Dünyanın durumu
Dünya büyük bir dönüşüm geçiriyor. Bildiğimiz ezberler bozuluyor. Dünyanın değişen jeo-stratejik ve jeo-ekonomik dönüşümüne yakından bakalım.
ABD’nin hegemonyası sorgulanıyor.
ABD hâlâ baskın güç. Özellikle teknoloji ve inovasyon konusunda değer yaratan yetkinlikleri herkesin dikkatini çekiyor. Doğal kaynakları bakımından zengin. Kendine yeterliliği yüksek. Yumuşak güç bakımından dünyada başka bir örneği yok. Herkesin gitmek istediği ilk ülke.
ABD’nin II. Dünya Savaşı sonrasındaki hegemonyal konumu giderek sorgulanıyor. ABD her ne kadar zengin ve güçlü kaynaklara sahip olsa da, kaynaklarının aşındığının farkında. Başta Avrupa’daki müttefikleri olmak üzere birçok müttefikine Batı ittifakının savunmasına daha fazla katkıda bulunması için baskı yapıyor. Bunda da bir noktaya kadar başarılı oluyor.
ABD’nin içinde ABD’yi genel dünya meselelerinden koparmak ve kendi içine kapanmasını sağlamak isteyen tarihsel olarak güçlü bir blok da var. ABD’nin Japonya, Almanya, Tayvan gibi ülkelere verdiği aşırı ve gereksiz güvenlik şemsiyeleri bu kesimler tarafından sıklıkla ABD’yi gereksiz bir savaşa sokacağı nedeniyle eleştiriliyor.
ABD’nin tarihte birkaç kez daha hegemonyasının aşındığı dönemler olmuş, ABD bu aşınmaları yeniden restore edebilmişti. Şimdi restore edip edemeyeceği önümüzdeki dönemde dünya gündemindeki en önemli konuların başında olacak.
Avrupa: Yaşlı kıta, son şansını da kaybediyor.
Avrupa, dünyanın en yaşlı nüfusuna sahip bölge. Wall Street Journal’ın son dönemde yayınladığı bir makalede, Avrupa’nın giderek zemin kaybettiği görülüyor. 2008 yılında hemen hemen AB ile ABD aynı ekonomik büyüklüğe sahipken, bugün ABD, AB’nin iki katı ekonomik büyüklüğe sahip.
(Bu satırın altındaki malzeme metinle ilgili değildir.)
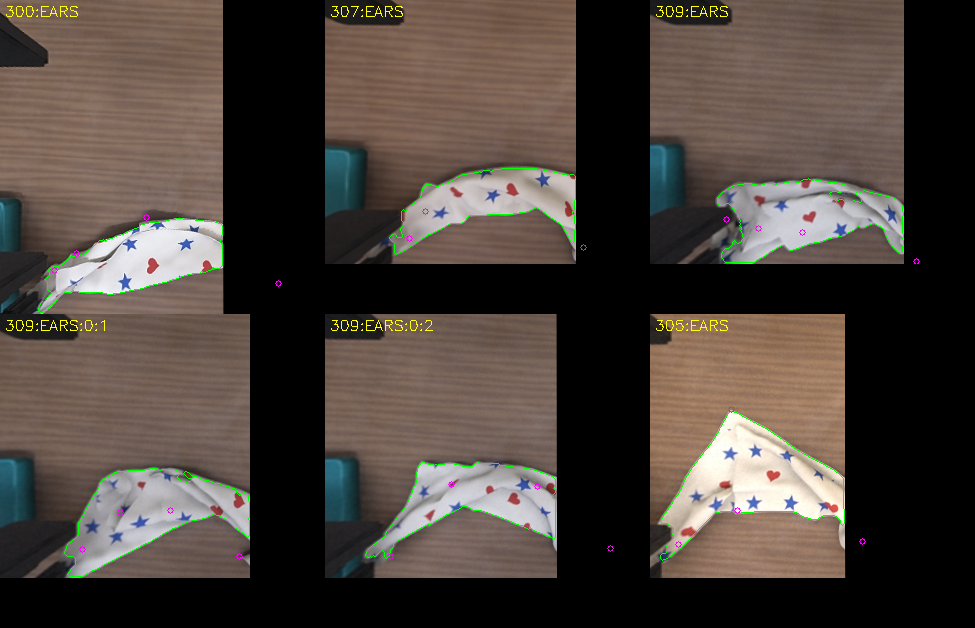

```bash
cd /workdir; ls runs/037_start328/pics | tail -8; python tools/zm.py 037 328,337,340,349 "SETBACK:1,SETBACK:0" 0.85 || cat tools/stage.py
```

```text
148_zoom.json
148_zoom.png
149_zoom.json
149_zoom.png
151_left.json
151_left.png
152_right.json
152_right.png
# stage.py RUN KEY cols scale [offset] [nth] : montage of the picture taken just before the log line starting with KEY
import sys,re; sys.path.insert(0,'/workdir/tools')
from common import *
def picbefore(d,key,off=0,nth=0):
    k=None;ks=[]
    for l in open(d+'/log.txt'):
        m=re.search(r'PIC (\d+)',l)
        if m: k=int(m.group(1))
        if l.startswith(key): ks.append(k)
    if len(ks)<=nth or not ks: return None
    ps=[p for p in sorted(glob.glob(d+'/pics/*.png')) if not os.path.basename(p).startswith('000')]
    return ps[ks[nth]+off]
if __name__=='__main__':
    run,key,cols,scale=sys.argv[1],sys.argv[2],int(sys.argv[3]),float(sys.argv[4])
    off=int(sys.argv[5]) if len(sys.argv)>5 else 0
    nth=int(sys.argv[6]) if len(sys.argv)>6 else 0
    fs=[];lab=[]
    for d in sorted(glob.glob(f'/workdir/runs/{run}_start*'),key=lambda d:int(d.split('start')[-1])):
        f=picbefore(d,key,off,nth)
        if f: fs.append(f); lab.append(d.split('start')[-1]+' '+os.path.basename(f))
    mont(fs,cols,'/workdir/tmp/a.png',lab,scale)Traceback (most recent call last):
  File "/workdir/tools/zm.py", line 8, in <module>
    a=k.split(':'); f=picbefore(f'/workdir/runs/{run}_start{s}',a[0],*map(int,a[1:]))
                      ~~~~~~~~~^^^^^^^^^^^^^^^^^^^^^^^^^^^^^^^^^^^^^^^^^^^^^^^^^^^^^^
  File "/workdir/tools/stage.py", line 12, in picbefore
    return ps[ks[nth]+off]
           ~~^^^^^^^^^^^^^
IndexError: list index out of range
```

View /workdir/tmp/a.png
Avrupa, bütünleşik bir pazar olarak Çin, ABD, Hindistan gibi devasa büyüklükte yapılarla rekabet etmeli ve nüfusunu yeni göç dalgalarıyla güncellemeli iken, giderek azalan refahın da etkisiyle aşırı sağın yükseldiği, iç çekişmelerin arttığı, İngiltere’nin bloktan ayrıldığı bir döneme giriyor. “AB’nin güçlü bir geleceği olacak mı?” sorusuna giderek daha fazla kişi “Hayır” yanıtını veriyor.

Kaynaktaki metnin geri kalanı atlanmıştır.